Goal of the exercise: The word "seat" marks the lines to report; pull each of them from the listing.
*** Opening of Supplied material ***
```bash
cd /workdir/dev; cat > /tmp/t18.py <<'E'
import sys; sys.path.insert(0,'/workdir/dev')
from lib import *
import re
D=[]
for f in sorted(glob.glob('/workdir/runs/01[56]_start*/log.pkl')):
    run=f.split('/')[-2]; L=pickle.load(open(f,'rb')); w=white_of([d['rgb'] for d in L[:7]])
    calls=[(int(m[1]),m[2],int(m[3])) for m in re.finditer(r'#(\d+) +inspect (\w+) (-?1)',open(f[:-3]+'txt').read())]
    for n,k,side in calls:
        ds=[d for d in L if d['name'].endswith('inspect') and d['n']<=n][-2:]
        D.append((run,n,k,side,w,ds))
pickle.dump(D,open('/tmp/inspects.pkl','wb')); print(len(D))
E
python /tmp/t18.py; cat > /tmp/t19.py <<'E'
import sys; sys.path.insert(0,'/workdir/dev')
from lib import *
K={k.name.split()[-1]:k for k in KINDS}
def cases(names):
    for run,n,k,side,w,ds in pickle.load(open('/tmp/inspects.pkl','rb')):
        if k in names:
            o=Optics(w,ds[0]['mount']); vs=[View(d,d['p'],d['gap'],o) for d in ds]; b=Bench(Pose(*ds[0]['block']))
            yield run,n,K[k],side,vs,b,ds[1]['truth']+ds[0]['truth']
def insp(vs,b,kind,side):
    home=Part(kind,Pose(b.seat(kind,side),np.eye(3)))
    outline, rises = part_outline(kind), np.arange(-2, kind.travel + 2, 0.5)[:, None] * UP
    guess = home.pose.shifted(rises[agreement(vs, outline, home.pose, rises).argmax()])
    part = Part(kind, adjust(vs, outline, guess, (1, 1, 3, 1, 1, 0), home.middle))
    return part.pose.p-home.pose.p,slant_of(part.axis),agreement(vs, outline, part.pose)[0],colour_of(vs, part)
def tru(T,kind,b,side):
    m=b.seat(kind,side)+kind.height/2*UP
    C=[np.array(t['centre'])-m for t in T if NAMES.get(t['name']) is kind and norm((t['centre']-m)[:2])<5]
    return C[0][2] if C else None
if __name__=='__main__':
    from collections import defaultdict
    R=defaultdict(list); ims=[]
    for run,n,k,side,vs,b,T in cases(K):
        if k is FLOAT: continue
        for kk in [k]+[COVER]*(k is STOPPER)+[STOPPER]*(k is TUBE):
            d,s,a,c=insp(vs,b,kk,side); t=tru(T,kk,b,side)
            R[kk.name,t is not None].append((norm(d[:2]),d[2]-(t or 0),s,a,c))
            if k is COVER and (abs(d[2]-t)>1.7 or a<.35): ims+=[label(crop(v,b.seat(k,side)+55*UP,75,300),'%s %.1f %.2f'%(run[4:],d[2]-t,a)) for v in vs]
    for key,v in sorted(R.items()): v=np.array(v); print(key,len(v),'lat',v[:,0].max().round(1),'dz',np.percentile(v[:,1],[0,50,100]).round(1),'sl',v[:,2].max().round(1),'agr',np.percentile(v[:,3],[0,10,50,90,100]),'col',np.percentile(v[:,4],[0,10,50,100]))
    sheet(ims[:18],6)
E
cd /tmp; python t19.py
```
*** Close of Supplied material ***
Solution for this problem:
    home=Part(kind,Pose(b.seat(kind,side),np.eye(3)))
    m=b.seat(kind,side)+kind.height/2*UP
            if k is COVER and (abs(d[2]-t)>1.7 or a<.35): ims+=[label(crop(v,b.seat(k,side)+55*UP,75,300),'%s %.1f %.2f'%(run[4:],d[2]-t,a)) for v in vs]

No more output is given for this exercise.